Весь отряд, из которого ещё секунду назад казалось, выжали все соки, прибавил темп. Даже Марта, недавно умолявшая судьбу-злодейку о самоубийственном и отчаянном броске на имперские мечи, старалась не отставать.

Девушка не ошиблась, когда решила, что смутные фигуры на стенах — это лучники. Едва небольшой отряд пробежал ещё с десяток метров, за их спинами посыпались стрелы, отсекая ночных рейдеров от преследовавшей их кавалерии. Первой жертвой обстрела, правда, пал ещё один солдат барона, которому тонкий прут с покачивающимся оперением на конце, прямым попаданием пробил лоб.

Никто не обратил на бойца, упавшего в пыль, никакого внимания.

— Откройте! — яростно заорал сержант, потрясая мечом над головой, когда вымотанный отряд достиг-таки городских стен. — Опустите мост!

Это место, с особенной тщательностью охраняемое на протяжении всей осады, почти не пострадало от боёв. Даже ров не был засыпан. И именно это обстоятельство, которым в любой другой момент можно было бы восхититься, и сыграло с диверсионным отрядом злую шутку.

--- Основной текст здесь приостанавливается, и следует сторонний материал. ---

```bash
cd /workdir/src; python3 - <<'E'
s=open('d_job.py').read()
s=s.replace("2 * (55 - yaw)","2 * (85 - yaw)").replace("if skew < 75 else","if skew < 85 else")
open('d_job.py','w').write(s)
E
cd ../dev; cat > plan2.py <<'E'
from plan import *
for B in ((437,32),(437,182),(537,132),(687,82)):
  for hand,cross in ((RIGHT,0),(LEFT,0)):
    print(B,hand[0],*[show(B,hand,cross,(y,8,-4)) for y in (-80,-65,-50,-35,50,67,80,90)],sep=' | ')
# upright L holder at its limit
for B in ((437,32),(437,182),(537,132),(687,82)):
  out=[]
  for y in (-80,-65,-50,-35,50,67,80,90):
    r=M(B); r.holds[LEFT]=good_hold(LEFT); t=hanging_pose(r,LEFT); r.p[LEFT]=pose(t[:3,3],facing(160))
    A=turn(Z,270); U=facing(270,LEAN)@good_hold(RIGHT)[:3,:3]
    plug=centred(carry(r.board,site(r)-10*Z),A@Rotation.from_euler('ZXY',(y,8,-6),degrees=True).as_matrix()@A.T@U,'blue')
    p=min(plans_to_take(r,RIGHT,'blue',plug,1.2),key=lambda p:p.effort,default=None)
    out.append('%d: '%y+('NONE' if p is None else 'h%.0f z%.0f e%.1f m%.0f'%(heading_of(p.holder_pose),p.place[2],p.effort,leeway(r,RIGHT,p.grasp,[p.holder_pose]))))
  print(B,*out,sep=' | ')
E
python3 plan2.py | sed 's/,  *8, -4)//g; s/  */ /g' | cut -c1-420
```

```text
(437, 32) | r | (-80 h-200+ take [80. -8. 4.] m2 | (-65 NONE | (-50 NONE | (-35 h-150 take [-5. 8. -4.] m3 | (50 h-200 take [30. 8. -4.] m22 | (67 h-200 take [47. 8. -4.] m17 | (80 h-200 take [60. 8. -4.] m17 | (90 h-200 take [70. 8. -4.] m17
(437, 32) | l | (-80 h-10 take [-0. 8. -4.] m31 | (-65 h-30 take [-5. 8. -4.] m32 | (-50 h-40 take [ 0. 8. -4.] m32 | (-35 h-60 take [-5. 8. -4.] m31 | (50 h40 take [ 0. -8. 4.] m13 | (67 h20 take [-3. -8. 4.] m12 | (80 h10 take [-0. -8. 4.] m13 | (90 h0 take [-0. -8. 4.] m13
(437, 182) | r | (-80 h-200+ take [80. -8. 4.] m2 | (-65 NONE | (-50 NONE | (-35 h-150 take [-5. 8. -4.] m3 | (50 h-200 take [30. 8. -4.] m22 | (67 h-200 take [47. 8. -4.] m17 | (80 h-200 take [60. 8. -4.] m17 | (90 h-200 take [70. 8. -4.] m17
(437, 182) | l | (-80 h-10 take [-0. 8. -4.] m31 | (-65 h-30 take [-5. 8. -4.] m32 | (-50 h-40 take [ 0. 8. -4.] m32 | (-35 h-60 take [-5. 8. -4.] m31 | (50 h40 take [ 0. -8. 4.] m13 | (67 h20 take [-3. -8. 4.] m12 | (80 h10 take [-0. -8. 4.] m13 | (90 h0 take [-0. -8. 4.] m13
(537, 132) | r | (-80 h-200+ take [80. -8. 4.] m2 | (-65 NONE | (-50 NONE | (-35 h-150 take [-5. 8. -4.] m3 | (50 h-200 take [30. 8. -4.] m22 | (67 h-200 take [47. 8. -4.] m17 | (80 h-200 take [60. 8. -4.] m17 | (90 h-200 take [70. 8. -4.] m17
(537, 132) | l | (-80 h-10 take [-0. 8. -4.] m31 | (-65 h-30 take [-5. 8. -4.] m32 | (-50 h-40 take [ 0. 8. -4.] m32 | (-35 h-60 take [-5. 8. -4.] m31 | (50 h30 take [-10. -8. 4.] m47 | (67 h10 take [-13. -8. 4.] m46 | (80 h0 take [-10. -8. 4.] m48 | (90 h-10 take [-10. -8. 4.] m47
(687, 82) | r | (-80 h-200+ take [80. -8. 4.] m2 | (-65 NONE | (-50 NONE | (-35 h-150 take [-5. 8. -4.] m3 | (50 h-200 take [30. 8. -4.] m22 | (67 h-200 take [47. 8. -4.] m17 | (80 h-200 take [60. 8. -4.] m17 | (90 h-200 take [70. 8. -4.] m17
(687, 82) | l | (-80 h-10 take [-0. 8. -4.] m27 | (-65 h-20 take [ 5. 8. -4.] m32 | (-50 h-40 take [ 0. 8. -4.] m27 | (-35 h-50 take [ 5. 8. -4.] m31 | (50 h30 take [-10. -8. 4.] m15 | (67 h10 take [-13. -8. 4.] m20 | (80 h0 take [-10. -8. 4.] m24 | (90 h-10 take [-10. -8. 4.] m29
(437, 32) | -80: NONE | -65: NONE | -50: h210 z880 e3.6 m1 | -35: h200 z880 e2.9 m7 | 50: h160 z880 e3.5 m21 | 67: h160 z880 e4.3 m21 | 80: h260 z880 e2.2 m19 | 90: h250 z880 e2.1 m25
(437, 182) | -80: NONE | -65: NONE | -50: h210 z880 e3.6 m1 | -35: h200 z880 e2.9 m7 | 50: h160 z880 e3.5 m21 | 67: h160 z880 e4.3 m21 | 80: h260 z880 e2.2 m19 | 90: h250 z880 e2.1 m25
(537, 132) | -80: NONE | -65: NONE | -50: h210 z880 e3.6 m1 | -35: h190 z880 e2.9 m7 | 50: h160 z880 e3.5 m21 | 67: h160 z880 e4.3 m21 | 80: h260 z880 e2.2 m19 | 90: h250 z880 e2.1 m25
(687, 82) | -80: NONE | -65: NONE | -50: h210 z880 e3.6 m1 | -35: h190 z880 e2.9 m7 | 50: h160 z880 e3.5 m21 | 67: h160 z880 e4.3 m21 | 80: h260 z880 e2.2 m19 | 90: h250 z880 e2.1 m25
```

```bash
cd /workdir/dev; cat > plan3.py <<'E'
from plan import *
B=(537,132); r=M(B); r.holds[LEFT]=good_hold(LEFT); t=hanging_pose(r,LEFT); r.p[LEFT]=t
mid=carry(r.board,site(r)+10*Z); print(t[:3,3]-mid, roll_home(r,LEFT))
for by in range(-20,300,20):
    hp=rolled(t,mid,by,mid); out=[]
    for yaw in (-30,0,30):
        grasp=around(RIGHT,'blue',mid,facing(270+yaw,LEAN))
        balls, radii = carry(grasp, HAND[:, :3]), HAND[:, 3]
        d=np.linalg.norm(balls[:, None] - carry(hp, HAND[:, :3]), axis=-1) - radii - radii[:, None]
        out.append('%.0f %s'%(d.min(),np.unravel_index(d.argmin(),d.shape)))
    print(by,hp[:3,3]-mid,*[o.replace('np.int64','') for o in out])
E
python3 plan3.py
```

Топот копыт приближался с нарастающей скоростью. Времени искать обходной путь не было.

— Откро… — повторил, захлёбываясь удушливым кашлем сержант.

Ноль реакции. Крепостной мост, их единственное спасение, оставался недвижим.

— Не откроют, — с каким-то равнодушным оттенком в голосе констатировал Пьер. — Не откроют, господин сержант.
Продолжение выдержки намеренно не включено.